Since most first-generation students are minorities, how then does Williams College create a cohesive, multi-cultural campus where students of all backgrounds mingle?

Reyes said that first-generation students are encouraged to interact with students of all backgrounds on campus in order to create an inclusive campus. Housing brings together a cultural mixture of students into dorm rooms. Moreover, she emphasizes that the student body is relatively small, amounting to about 2,000 students, and the environment in the upper Berkshires is mostly rural not citified.

“Ultimately, students spend time with who they want,” Reyes acknowledged.

Reyes also said that Williams College’s minority population has a very low dropout rate. “We have a huge retention rate for underrepresented students,” she declared. On the rare occasion when minority students leave campus, it’s attributed to Williams College not being a good fit (difficulty adjusting to a college located 3,000 miles from home or a mostly rural environment).

Velia Moran, a junior at Williams who plans on becoming a physician after college, is serving as Student Coordinator of First Generation Initiatives. Born in Mexico, she immigrated to Deming, N.M. when she was 11 years old. She says the program “allows us to share experiences with each other and with other students on campus that are not first-generation. It provides a more comfortable place for everyone.”

In fact, these initiatives instill confidence in first-generation undergraduates. “We become prouder of who we are and our backgrounds. It helps us to share these experiences with other students,” Moran explained. 

Candidly, Moran admitted that dealing with students that hail from privileged backgrounds can, at times, be challenging. “They can’t understand some of the things we have experienced, and we can’t understand some of the things they’ve gone through,” she acknowledged. 

But the First Generation program attempts to bridge this gap. Moran said it helps establish “a more comfortable and safe environment for first-generation students and tries to integrate them and transition into the community of Williams.”

As student coordinator, Moran is meeting with first-generation alumni to arrange meetings with them and First Generation students. The goal is to have them “talk about their life after Williams and what their experience was like at Williams,” she said.

The program encourages first-generation students “to be more resourceful by showing them the different resources on campus, encourages them to reach out and learn how networking is an important skill,” Moran noted.

Though the First Generation Initiative has entered its third year and has conducted targeted surveys on particular workshops, it hasn’t yet conducted a full assessment.
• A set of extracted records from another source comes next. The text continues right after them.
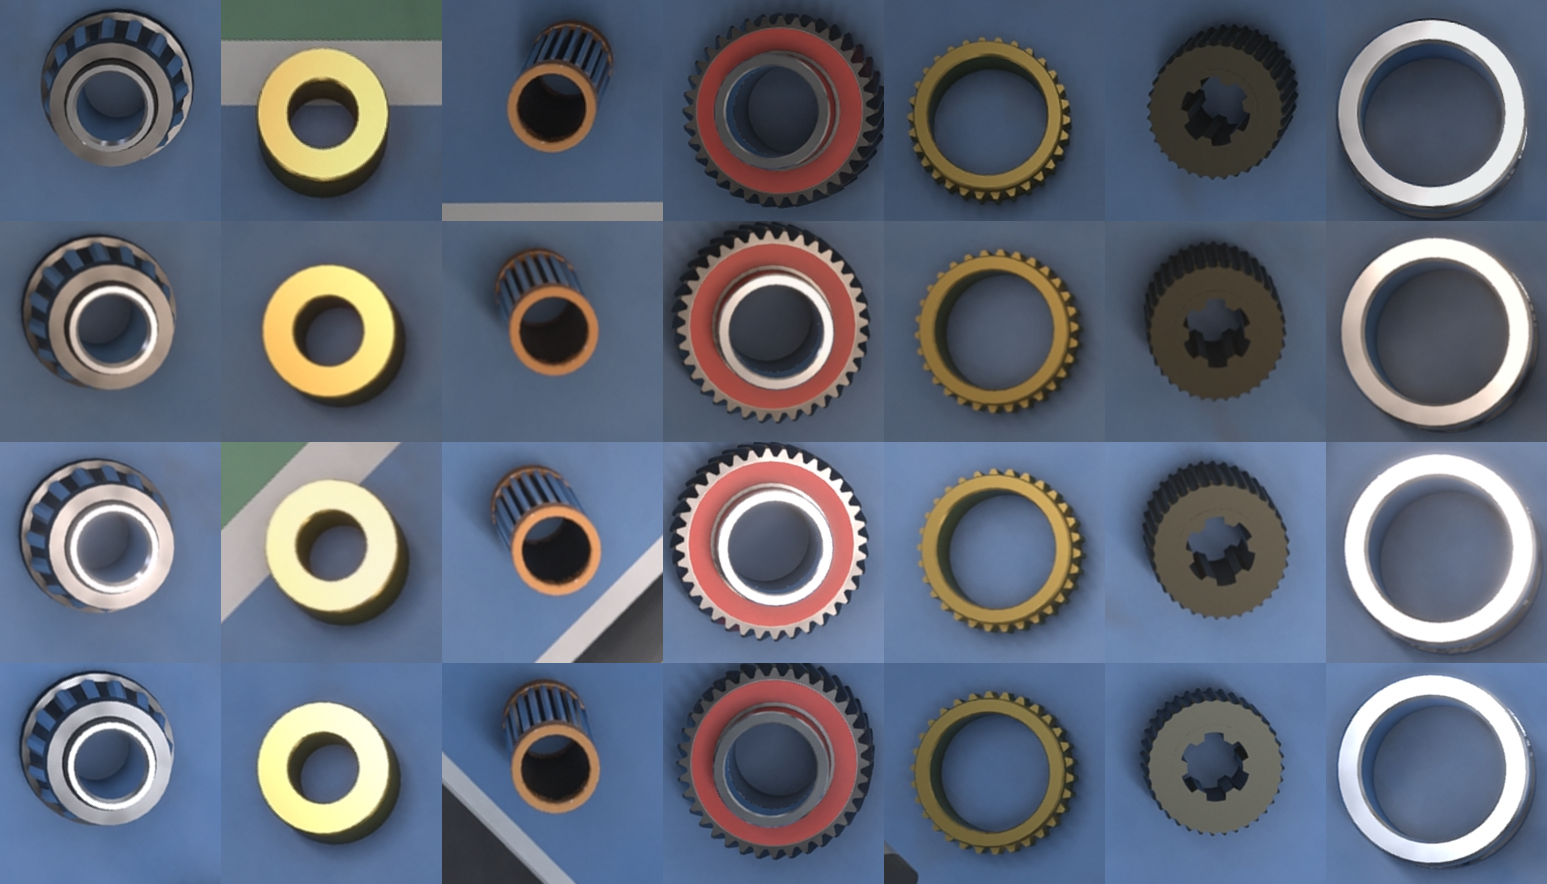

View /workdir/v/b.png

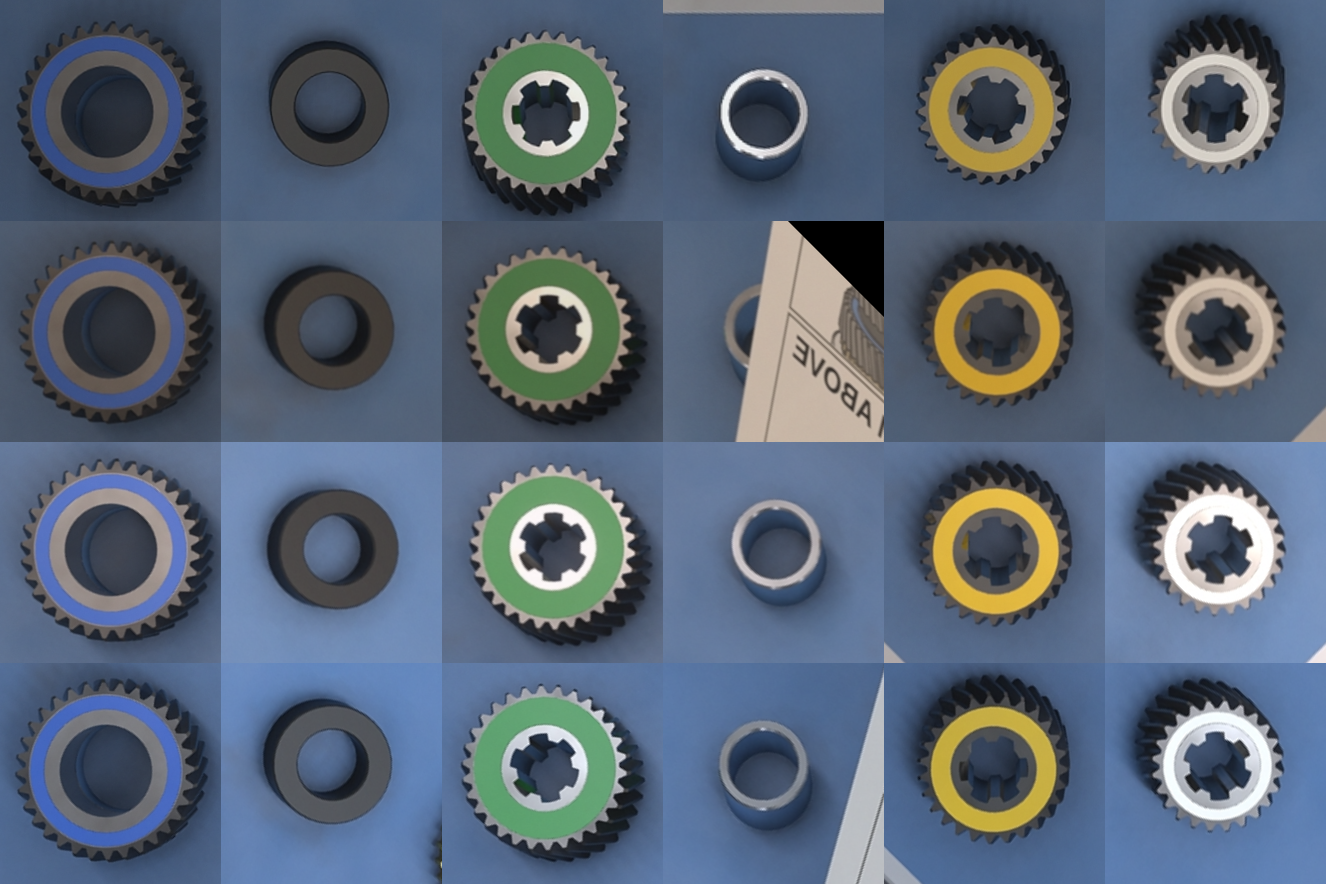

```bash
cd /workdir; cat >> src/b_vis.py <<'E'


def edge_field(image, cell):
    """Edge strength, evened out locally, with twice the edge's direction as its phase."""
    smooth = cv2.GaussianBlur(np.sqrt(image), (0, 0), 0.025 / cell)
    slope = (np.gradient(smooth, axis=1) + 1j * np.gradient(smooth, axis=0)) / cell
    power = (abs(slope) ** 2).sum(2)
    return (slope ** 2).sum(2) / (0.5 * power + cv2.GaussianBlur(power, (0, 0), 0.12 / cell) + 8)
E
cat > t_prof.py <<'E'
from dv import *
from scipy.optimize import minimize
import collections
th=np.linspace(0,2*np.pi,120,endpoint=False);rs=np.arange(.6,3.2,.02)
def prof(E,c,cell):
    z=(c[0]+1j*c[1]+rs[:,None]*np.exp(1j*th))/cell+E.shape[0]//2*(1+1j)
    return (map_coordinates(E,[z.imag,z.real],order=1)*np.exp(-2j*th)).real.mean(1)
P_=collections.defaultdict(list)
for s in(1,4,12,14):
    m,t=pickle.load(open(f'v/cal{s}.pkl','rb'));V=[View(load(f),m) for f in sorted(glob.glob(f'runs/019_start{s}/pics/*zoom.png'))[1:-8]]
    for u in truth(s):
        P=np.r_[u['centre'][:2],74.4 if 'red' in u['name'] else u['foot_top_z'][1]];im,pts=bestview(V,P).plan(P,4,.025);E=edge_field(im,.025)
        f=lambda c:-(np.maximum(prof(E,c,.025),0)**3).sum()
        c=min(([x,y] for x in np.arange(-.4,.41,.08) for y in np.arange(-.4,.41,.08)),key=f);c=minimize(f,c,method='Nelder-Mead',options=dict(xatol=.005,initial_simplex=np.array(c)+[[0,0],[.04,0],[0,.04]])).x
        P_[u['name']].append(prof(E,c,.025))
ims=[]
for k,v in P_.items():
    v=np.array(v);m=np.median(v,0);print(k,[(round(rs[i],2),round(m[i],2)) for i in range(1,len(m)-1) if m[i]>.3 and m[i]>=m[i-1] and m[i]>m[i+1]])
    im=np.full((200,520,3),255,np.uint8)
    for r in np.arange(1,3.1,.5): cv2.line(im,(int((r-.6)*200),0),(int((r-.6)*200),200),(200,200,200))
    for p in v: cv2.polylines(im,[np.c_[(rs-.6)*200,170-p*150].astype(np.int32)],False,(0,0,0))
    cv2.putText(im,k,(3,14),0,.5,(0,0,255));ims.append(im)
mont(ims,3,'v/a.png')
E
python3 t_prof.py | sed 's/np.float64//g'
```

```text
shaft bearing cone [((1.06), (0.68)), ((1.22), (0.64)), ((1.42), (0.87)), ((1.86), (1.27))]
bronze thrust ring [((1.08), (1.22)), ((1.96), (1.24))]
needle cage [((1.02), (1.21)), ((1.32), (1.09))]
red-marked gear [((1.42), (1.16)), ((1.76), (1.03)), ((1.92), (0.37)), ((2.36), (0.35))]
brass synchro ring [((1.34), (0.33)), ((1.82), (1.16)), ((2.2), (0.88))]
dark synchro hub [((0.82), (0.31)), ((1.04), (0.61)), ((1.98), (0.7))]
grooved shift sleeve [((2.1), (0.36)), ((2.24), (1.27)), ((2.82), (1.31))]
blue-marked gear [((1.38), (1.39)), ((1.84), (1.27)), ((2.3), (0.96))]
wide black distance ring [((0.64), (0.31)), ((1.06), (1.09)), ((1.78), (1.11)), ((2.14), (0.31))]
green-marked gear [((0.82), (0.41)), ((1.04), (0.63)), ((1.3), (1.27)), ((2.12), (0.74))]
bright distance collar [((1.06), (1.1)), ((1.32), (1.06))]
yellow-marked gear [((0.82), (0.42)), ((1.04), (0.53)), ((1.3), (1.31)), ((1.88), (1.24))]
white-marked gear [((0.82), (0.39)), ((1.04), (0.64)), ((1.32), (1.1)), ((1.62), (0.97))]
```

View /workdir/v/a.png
Reyes said that she wanted to wait until students graduate from the program to determine its effectiveness, thinking that it’s easier to evaluate when students have had some distance on it.

When Reyes conducts a full analysis, she’ll focus on what effect the program has had to relieve anxieties about adjusting to campus life and to help students feel connected on campus. What role did the First Generation program play in their academic success from freshman to senior year?

In the past, when the number of minority students was relatively small on campus, it was harder to feel connected.  Now that minority students are increasing on the Williams College campus, it makes it easier to feel connected, Reyes suggested.

Due to the rising number of minority students, first-generation students are more prone to discuss their experiences navigating collegiate life. In fact, students proudly wear t-shirts emblazoned with Williams First to attest to this fact. That encourages a sense of belonging on campus, which Reyes reminded us, serves as the major thrust of the First Generation program.